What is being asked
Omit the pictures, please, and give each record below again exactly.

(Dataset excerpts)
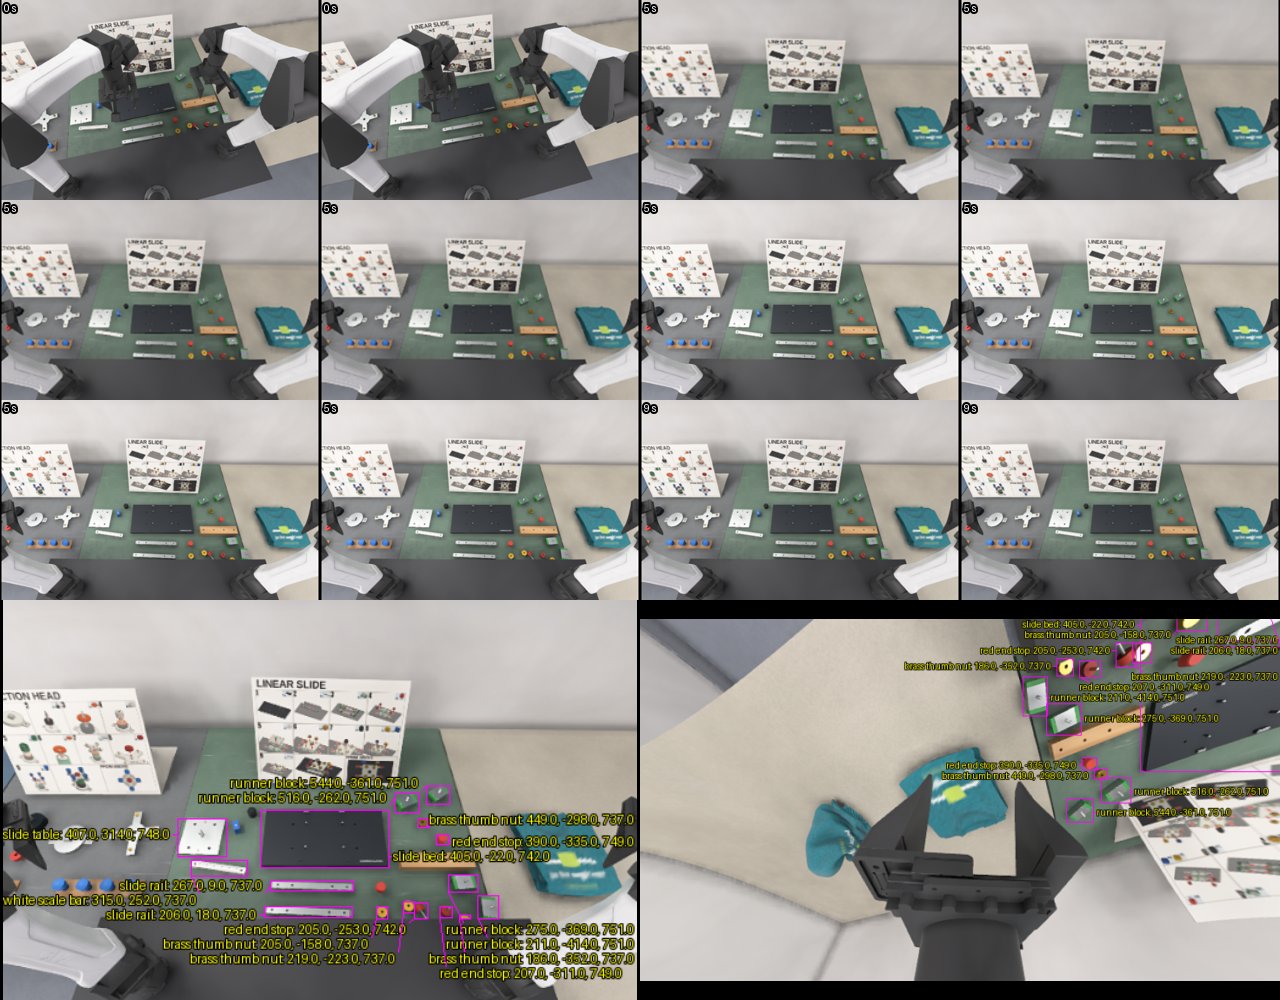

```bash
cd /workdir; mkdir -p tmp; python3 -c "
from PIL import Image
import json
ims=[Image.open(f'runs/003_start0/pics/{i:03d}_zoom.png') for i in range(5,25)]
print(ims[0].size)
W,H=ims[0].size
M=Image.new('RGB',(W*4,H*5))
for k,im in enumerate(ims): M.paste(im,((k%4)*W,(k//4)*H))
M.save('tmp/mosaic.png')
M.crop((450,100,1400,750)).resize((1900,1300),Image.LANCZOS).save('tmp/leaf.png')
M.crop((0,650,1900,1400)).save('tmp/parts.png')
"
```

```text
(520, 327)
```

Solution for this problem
```bash
cd /workdir; mkdir -p tmp; python3 -c "
from PIL import Image
import json
ims=[Image.open(f'runs/003_start0/pics/{i:03d}_zoom.png') for i in range(5,25)]
print(ims[0].size)
W,H=ims[0].size
M=Image.new('RGB',(W*4,H*5))
for k,im in enumerate(ims): M.paste(im,((k%4)*W,(k//4)*H))
M.save('tmp/mosaic.png')
M.crop((450,100,1400,750)).resize((1900,1300),Image.LANCZOS).save('tmp/leaf.png')
M.crop((0,650,1900,1400)).save('tmp/parts.png')
"
```

```text
(520, 327)
```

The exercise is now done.